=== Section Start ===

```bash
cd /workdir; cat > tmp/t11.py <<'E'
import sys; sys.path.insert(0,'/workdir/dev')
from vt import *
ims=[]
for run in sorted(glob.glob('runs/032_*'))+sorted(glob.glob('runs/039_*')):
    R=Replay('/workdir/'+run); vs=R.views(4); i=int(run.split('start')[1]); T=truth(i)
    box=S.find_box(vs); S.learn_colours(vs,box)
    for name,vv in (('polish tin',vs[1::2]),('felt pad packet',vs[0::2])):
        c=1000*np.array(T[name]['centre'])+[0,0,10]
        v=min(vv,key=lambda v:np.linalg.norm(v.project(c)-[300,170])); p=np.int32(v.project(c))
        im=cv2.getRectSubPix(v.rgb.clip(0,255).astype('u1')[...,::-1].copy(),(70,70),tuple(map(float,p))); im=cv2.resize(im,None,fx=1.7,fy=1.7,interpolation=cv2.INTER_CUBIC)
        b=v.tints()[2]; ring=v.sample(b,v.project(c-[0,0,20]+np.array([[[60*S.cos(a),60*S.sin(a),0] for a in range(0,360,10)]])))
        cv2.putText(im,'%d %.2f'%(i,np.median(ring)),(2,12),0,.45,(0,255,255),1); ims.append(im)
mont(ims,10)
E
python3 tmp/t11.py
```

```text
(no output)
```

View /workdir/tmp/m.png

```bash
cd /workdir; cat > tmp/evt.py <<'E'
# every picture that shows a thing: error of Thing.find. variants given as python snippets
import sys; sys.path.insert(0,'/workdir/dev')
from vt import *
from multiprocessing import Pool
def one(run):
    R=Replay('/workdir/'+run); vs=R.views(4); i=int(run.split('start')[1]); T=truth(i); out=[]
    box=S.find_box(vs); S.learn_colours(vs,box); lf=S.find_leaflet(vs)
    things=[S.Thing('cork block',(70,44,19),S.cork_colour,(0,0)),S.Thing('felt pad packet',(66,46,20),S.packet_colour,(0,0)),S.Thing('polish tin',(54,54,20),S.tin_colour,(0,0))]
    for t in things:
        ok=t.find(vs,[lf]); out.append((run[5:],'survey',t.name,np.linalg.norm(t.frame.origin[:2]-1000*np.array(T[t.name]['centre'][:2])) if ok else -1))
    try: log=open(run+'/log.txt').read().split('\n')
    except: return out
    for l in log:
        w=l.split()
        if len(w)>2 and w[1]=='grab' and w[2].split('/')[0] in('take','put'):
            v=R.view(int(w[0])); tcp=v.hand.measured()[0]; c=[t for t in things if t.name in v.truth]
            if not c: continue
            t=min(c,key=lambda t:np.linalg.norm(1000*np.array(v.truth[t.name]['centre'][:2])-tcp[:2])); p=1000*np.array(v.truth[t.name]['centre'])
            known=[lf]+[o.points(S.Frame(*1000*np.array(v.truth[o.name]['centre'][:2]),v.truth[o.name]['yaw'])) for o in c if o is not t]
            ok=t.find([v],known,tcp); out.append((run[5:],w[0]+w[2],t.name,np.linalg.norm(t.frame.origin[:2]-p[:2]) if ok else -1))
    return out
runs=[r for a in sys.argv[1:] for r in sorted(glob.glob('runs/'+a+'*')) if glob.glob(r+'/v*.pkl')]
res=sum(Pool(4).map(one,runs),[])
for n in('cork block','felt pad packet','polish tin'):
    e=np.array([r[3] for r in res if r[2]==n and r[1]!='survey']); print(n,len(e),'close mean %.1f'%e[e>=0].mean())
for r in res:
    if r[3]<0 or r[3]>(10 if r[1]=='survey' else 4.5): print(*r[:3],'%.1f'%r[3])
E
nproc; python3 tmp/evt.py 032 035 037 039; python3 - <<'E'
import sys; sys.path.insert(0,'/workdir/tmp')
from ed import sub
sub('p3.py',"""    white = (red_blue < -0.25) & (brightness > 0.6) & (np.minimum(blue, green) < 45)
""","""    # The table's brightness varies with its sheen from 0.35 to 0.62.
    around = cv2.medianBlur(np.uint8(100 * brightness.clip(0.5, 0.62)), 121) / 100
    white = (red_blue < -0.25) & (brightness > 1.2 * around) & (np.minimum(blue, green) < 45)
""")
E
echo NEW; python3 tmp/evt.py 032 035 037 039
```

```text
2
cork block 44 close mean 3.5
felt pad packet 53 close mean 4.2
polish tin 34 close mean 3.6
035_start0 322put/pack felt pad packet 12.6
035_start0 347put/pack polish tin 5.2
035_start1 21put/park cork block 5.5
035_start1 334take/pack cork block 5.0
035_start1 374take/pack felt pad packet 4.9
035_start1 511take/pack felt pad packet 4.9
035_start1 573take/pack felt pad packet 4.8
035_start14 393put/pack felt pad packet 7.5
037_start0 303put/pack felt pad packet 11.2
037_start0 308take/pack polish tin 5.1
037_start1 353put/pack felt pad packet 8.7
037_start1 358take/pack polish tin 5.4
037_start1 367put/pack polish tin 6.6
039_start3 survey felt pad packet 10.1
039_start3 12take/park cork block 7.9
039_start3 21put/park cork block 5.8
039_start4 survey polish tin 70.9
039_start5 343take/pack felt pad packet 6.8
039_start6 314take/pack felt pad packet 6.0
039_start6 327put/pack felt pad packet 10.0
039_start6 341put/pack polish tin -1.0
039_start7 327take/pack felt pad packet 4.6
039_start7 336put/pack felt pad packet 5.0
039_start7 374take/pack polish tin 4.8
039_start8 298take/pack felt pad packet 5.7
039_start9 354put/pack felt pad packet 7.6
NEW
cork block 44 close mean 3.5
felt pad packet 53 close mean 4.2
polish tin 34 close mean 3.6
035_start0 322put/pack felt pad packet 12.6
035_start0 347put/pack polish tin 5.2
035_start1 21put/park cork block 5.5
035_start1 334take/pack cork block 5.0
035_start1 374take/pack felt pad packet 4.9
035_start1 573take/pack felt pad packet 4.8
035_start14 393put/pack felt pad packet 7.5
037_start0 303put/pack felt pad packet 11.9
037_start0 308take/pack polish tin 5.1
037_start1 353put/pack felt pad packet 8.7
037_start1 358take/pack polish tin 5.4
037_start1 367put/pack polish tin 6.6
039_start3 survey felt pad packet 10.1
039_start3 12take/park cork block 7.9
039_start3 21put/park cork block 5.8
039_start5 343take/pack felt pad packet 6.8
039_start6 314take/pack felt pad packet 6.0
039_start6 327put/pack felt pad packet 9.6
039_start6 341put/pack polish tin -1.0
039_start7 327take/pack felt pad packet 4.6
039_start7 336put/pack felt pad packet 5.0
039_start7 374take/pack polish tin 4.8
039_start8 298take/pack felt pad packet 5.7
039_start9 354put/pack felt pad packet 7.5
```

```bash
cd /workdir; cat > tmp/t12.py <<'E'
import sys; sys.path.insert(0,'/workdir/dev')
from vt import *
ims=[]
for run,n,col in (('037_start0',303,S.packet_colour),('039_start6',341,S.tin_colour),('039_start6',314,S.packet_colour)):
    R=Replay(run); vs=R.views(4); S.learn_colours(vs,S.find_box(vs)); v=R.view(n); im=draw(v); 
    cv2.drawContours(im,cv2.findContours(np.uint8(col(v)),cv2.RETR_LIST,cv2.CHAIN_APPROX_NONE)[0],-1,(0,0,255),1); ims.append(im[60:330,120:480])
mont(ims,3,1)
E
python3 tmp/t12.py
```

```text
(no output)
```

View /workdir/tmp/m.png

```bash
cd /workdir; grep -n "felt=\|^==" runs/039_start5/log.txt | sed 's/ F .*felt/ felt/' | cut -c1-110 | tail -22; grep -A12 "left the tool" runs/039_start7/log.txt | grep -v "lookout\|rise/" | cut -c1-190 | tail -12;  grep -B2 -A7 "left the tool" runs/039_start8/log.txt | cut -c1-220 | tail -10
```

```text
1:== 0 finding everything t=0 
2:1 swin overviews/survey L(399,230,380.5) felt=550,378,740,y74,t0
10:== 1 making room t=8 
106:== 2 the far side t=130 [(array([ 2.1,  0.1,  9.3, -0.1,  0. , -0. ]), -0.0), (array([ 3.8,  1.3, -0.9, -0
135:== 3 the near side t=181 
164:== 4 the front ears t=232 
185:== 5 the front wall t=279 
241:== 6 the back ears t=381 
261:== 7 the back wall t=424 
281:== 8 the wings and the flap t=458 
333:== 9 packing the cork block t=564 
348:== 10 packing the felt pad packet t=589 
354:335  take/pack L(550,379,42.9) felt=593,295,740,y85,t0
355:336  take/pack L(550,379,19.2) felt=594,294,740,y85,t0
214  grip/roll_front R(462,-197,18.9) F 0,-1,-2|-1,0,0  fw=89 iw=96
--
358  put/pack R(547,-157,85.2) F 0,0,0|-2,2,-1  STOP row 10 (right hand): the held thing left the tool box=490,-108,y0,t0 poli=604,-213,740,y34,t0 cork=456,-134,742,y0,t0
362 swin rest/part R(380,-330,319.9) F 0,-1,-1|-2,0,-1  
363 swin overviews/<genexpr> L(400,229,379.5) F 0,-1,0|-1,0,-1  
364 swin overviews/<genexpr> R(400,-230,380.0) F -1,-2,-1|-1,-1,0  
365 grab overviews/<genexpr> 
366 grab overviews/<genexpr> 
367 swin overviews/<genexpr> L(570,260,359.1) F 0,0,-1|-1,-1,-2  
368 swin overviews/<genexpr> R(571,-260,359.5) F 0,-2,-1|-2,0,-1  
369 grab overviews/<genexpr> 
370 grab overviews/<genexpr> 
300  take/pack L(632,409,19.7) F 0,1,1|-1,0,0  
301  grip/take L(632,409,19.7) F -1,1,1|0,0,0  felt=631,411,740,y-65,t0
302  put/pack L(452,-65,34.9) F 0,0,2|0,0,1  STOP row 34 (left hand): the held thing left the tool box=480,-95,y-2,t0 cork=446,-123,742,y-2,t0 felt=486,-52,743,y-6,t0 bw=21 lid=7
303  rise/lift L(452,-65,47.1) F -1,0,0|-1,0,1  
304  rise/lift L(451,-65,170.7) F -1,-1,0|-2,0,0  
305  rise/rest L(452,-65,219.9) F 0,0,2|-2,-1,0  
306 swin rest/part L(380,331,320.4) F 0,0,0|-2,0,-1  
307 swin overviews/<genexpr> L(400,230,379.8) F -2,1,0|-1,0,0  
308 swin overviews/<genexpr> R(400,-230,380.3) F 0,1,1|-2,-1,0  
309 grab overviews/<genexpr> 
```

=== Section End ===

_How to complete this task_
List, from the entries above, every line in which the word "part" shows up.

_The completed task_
362 swin rest/part R(380,-330,319.9) F 0,-1,-1|-2,0,-1  
306 swin rest/part L(380,331,320.4) F 0,0,0|-2,0,-1  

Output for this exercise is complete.